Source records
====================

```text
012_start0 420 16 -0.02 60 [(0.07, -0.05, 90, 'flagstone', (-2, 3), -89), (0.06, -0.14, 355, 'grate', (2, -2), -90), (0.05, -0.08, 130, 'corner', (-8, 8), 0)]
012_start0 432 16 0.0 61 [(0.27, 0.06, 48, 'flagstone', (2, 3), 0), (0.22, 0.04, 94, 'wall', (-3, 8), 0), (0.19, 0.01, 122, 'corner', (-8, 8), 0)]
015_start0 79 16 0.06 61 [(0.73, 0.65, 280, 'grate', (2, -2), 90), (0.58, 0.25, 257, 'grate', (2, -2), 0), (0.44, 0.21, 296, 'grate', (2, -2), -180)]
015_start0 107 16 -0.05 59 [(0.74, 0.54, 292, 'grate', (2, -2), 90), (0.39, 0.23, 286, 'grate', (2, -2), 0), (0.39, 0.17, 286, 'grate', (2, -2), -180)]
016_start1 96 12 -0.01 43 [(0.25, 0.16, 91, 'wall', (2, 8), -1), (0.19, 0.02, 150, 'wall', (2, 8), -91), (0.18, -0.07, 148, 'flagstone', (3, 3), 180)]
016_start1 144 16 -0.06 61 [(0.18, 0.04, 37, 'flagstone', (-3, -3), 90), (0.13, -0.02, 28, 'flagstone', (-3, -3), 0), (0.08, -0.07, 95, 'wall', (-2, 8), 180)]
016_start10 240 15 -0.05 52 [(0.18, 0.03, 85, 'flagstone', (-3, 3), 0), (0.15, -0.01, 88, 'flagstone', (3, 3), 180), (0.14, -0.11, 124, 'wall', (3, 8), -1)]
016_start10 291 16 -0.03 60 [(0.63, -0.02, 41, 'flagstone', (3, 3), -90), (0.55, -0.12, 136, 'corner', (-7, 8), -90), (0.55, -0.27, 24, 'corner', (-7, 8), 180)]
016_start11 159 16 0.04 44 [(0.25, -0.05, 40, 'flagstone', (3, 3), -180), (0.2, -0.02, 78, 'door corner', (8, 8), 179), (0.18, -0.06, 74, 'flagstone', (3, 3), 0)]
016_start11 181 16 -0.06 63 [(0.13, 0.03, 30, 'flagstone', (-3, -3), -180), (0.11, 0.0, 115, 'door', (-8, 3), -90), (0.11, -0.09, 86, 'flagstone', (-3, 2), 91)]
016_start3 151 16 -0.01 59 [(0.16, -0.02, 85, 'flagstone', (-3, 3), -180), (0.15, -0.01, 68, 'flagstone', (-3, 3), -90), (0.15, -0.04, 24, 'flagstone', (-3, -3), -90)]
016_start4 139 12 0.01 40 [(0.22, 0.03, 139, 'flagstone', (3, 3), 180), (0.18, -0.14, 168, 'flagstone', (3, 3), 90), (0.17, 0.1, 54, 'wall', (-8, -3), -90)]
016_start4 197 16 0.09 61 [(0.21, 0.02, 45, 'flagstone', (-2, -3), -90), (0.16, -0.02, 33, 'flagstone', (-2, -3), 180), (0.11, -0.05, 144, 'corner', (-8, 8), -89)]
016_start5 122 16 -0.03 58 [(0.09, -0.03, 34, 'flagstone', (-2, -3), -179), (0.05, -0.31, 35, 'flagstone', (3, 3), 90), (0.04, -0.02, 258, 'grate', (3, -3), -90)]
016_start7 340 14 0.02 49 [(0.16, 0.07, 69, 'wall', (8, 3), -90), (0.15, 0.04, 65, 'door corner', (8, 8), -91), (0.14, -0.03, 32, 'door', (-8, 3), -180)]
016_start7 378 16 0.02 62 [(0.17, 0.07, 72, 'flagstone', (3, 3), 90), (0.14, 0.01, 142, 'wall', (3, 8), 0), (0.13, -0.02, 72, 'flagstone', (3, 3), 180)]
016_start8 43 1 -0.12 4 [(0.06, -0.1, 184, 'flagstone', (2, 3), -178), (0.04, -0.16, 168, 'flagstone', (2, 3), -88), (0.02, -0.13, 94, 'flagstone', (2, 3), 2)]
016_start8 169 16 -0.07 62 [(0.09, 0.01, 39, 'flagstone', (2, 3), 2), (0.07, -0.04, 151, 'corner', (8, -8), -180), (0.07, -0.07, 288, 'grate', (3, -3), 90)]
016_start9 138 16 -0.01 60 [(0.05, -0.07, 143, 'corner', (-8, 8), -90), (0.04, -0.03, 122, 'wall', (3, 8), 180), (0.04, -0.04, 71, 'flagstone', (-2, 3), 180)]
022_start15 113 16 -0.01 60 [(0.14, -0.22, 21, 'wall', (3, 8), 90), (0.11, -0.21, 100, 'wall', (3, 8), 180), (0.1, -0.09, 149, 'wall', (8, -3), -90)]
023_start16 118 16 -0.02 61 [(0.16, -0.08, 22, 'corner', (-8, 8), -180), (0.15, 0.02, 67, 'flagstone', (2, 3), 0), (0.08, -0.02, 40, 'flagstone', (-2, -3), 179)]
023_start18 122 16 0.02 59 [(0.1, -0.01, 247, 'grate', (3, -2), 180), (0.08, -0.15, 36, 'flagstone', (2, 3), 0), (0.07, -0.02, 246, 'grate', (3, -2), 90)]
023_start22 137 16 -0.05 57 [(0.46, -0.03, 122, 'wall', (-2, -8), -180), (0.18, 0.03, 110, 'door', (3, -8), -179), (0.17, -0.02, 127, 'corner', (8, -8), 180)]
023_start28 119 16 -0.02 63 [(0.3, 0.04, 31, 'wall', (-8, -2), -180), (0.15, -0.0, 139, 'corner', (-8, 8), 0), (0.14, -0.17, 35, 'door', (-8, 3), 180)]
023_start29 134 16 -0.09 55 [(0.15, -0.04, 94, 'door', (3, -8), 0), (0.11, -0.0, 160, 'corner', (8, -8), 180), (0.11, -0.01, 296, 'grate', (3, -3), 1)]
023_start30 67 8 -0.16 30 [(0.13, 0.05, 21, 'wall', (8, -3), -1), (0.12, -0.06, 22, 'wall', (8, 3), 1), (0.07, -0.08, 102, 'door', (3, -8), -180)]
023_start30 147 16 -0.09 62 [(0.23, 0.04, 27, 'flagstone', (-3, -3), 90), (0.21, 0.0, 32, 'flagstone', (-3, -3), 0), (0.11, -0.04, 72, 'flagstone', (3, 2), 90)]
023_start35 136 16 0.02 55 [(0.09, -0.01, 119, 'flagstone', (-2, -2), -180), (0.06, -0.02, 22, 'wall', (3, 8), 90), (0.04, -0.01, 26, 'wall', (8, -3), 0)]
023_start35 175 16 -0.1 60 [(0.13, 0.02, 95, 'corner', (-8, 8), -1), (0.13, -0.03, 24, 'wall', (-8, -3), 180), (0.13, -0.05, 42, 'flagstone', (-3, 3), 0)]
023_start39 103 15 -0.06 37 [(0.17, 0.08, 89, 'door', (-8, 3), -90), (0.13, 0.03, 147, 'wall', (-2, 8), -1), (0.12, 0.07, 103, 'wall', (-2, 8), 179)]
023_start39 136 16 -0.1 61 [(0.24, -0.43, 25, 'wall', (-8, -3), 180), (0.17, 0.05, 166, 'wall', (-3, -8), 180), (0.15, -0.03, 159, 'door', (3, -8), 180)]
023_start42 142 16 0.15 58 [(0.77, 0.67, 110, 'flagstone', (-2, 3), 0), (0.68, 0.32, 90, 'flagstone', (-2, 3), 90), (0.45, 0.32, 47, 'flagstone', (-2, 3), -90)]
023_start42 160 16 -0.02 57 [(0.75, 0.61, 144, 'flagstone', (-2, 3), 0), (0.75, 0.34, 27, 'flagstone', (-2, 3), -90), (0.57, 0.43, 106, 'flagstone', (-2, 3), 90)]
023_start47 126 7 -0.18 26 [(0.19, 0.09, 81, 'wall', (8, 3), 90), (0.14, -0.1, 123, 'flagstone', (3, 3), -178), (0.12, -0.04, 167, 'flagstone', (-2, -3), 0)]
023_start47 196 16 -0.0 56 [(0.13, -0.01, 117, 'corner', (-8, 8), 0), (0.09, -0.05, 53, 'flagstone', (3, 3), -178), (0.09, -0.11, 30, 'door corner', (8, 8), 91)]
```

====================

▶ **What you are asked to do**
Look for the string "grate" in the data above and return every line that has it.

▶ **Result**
012_start0 420 16 -0.02 60 [(0.07, -0.05, 90, 'flagstone', (-2, 3), -89), (0.06, -0.14, 355, 'grate', (2, -2), -90), (0.05, -0.08, 130, 'corner', (-8, 8), 0)]
015_start0 79 16 0.06 61 [(0.73, 0.65, 280, 'grate', (2, -2), 90), (0.58, 0.25, 257, 'grate', (2, -2), 0), (0.44, 0.21, 296, 'grate', (2, -2), -180)]
015_start0 107 16 -0.05 59 [(0.74, 0.54, 292, 'grate', (2, -2), 90), (0.39, 0.23, 286, 'grate', (2, -2), 0), (0.39, 0.17, 286, 'grate', (2, -2), -180)]
016_start5 122 16 -0.03 58 [(0.09, -0.03, 34, 'flagstone', (-2, -3), -179), (0.05, -0.31, 35, 'flagstone', (3, 3), 90), (0.04, -0.02, 258, 'grate', (3, -3), -90)]
016_start8 169 16 -0.07 62 [(0.09, 0.01, 39, 'flagstone', (2, 3), 2), (0.07, -0.04, 151, 'corner', (8, -8), -180), (0.07, -0.07, 288, 'grate', (3, -3), 90)]
023_start18 122 16 0.02 59 [(0.1, -0.01, 247, 'grate', (3, -2), 180), (0.08, -0.15, 36, 'flagstone', (2, 3), 0), (0.07, -0.02, 246, 'grate', (3, -2), 90)]
023_start29 134 16 -0.09 55 [(0.15, -0.04, 94, 'door', (3, -8), 0), (0.11, -0.0, 160, 'corner', (8, -8), 180), (0.11, -0.01, 296, 'grate', (3, -3), 1)]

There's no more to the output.